Why The (Obvious) Discomfort Ben?

Courtesy of Karl Denninger at The Market Ticker

Heh heh heh….

Snippets this time, since I’m on vacation….

The economic expansion that began in the middle of last year is proceeding at a moderate pace, supported by stimulative monetary and fiscal policies. Although fiscal policy and inventory restocking will likely be providing less impetus to the recovery than they have in recent quarters, rising demand from households and businesses should help sustain growth. In particular, real consumer spending appears to have expanded at about a 2-1/2 percent annual rate in the first half of this year, with purchases of durable goods increasing especially rapidly. However, the housing market remains weak, with the overhang of vacant or foreclosed houses weighing on home prices and construction.

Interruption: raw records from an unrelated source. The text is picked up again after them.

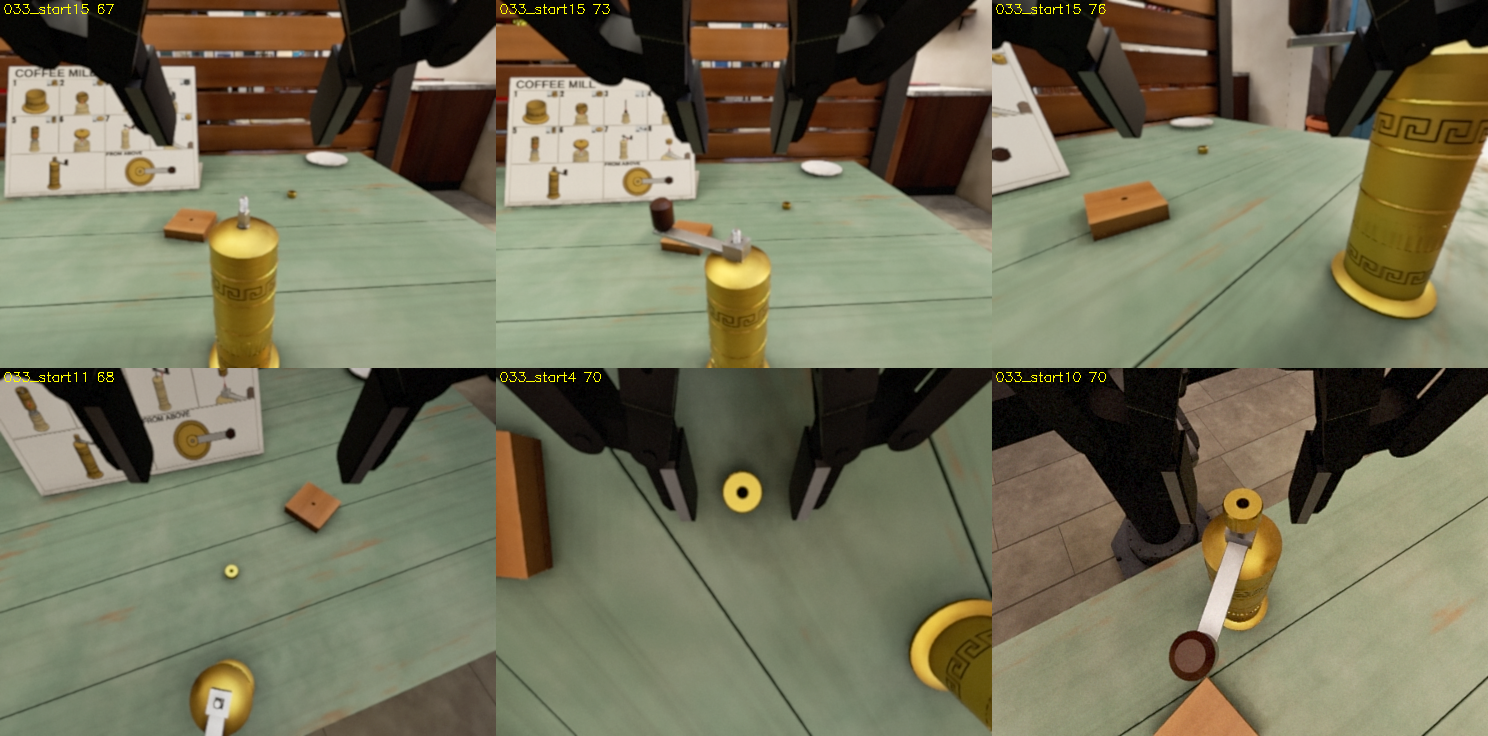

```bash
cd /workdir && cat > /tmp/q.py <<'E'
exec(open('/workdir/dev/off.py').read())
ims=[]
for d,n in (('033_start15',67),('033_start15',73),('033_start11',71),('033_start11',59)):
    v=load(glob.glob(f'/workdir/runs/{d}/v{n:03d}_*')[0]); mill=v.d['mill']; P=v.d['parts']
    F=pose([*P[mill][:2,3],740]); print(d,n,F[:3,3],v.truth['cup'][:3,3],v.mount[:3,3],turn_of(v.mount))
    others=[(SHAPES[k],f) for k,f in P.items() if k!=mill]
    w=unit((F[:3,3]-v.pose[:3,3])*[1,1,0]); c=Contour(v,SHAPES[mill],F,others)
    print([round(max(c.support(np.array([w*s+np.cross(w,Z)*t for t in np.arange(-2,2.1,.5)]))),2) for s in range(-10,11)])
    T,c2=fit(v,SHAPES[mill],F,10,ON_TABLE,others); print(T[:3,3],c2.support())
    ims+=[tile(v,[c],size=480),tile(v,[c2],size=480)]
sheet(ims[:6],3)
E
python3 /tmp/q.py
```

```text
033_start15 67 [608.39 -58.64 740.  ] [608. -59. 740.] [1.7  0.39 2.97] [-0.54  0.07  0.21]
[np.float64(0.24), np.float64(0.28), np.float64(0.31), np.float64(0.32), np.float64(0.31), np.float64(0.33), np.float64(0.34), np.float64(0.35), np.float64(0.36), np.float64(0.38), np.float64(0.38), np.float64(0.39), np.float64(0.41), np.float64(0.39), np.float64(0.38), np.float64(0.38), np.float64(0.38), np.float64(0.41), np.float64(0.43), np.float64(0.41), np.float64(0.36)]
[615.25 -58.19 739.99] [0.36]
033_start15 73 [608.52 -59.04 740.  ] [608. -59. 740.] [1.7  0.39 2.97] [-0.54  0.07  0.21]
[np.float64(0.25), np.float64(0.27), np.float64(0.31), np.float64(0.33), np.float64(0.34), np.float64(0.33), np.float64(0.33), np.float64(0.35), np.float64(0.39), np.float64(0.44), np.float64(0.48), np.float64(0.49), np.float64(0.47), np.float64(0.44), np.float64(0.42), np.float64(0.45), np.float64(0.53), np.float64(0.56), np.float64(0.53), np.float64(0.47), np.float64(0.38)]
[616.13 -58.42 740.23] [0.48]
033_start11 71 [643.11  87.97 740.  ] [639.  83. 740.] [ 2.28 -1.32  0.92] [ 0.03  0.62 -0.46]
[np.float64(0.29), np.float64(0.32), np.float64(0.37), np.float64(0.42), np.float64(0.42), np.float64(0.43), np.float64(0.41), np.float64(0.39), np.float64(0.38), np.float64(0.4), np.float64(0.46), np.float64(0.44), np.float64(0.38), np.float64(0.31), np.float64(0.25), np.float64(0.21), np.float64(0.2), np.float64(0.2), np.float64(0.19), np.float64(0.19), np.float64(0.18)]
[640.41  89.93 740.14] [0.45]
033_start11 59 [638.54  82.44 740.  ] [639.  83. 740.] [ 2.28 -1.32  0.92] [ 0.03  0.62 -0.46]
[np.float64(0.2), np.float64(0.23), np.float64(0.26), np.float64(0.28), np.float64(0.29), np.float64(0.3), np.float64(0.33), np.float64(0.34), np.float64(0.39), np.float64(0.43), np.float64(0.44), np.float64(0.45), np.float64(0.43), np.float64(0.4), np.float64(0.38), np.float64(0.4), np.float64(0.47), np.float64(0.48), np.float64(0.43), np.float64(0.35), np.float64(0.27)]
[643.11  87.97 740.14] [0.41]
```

Uh huh.  Note the word appears.  In political circles this is known as a "weasel word", and gives the speaker an out if the claim turns out to be pure nonsense down the road (and it will.)

The most-important part of this paragraph, however, is the fact that it recognizes that the government has stepped in and replaced 11% of final demand with borrowed money.

Inflation has remained low. The price index for personal consumption expenditures appears to have risen at an annual rate of less than 1 percent in the first half of the year. Although overall inflation has fluctuated, partly reflecting changes in energy prices, by a number of measures underlying inflation has trended down over the past two years. The slack in labor and product markets has damped wage and price pressures, and rapid increases in productivity have further reduced producers’ unit labor costs.

Note the direct contradiction with the above paragraph (does Ben really think we’re dumb enough not to notice?)

Specifically, slack labor markets and increased output demands per unit of compensated labor means consumer income, that which should be driving spending, is trending downward.…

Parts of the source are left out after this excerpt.